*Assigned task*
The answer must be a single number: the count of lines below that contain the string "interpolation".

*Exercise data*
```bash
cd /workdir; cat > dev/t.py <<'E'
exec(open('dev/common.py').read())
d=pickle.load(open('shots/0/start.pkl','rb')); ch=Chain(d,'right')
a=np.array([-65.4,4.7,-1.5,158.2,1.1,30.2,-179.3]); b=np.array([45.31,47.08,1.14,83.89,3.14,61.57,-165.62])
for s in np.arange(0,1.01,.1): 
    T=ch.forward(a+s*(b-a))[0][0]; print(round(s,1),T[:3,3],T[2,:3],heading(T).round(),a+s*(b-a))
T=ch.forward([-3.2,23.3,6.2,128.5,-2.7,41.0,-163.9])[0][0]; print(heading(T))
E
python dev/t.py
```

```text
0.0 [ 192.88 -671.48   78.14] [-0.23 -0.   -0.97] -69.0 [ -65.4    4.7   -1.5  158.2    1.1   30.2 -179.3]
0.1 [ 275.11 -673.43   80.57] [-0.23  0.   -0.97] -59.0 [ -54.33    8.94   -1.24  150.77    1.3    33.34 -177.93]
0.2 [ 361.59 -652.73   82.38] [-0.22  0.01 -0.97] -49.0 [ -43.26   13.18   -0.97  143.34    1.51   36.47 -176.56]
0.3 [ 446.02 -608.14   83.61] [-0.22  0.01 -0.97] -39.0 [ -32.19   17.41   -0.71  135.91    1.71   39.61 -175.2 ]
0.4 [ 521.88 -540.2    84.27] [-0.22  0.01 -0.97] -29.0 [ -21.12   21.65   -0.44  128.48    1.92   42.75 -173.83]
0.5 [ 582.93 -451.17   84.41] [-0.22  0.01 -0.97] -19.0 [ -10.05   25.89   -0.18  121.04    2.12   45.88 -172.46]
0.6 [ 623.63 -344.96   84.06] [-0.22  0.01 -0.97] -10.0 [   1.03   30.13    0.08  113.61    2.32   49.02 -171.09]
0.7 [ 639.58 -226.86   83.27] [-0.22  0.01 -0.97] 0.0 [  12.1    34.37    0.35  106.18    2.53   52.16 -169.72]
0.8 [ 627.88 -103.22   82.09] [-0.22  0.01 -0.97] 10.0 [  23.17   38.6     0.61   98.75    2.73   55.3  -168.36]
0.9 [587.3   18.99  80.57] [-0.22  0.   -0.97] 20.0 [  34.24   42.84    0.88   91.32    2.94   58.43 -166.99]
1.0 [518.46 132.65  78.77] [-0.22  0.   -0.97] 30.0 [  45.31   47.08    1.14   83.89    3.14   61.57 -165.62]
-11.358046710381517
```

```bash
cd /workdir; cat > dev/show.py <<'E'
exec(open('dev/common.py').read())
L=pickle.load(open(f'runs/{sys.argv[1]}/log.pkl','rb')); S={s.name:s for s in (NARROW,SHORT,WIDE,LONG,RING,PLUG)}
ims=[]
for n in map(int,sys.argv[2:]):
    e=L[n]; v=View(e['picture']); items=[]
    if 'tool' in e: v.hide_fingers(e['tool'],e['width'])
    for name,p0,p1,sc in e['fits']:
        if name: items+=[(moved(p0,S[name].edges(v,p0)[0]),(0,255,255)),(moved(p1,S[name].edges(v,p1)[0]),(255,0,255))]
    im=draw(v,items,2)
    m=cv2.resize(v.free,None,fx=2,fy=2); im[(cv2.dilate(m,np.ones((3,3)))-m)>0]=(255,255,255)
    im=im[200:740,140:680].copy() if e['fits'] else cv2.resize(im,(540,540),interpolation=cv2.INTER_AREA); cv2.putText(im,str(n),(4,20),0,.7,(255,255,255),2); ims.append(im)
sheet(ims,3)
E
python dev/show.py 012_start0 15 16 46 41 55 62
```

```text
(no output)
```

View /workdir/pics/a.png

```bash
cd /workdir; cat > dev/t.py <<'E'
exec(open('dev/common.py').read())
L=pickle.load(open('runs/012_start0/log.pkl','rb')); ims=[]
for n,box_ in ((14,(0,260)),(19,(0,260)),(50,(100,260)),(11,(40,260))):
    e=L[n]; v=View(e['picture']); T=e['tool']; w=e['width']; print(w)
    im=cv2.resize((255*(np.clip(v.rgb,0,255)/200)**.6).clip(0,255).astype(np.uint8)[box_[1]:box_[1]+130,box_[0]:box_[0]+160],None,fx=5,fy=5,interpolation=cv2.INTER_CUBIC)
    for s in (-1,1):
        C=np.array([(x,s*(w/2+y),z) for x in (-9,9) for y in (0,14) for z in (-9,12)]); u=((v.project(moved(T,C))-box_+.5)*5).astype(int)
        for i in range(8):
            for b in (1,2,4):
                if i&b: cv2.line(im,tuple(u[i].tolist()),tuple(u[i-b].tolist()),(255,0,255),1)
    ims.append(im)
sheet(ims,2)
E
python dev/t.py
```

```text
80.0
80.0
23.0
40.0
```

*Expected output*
2